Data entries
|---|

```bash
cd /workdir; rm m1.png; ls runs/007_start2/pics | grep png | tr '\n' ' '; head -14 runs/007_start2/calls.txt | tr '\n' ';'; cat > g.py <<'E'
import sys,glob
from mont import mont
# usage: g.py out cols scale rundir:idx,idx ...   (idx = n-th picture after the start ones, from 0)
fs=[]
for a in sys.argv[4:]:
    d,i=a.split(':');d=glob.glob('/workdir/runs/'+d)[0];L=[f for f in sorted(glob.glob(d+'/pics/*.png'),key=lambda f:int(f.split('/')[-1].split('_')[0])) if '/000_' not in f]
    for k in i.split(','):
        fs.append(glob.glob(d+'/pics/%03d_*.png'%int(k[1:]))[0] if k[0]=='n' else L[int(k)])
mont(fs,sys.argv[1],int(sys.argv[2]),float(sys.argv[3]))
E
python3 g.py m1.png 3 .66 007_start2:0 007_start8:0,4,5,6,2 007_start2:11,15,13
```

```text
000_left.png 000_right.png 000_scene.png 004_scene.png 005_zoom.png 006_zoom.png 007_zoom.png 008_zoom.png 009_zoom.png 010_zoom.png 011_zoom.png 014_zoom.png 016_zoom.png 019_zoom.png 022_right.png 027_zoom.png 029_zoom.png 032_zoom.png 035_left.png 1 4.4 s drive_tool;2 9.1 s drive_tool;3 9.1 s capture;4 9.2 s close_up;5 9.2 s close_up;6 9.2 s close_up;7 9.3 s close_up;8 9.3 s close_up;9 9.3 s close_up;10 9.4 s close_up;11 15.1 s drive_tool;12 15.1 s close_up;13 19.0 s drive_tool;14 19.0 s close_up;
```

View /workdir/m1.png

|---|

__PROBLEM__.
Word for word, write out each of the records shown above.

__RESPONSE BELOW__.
```bash
cd /workdir; rm m1.png; ls runs/007_start2/pics | grep png | tr '\n' ' '; head -14 runs/007_start2/calls.txt | tr '\n' ';'; cat > g.py <<'E'
import sys,glob
from mont import mont
# usage: g.py out cols scale rundir:idx,idx ...   (idx = n-th picture after the start ones, from 0)
fs=[]
for a in sys.argv[4:]:
    d,i=a.split(':');d=glob.glob('/workdir/runs/'+d)[0];L=[f for f in sorted(glob.glob(d+'/pics/*.png'),key=lambda f:int(f.split('/')[-1].split('_')[0])) if '/000_' not in f]
    for k in i.split(','):
        fs.append(glob.glob(d+'/pics/%03d_*.png'%int(k[1:]))[0] if k[0]=='n' else L[int(k)])
mont(fs,sys.argv[1],int(sys.argv[2]),float(sys.argv[3]))
E
python3 g.py m1.png 3 .66 007_start2:0 007_start8:0,4,5,6,2 007_start2:11,15,13
```

```text
000_left.png 000_right.png 000_scene.png 004_scene.png 005_zoom.png 006_zoom.png 007_zoom.png 008_zoom.png 009_zoom.png 010_zoom.png 011_zoom.png 014_zoom.png 016_zoom.png 019_zoom.png 022_right.png 027_zoom.png 029_zoom.png 032_zoom.png 035_left.png 1 4.4 s drive_tool;2 9.1 s drive_tool;3 9.1 s capture;4 9.2 s close_up;5 9.2 s close_up;6 9.2 s close_up;7 9.3 s close_up;8 9.3 s close_up;9 9.3 s close_up;10 9.4 s close_up;11 15.1 s drive_tool;12 15.1 s close_up;13 19.0 s drive_tool;14 19.0 s close_up;
```

View /workdir/m1.png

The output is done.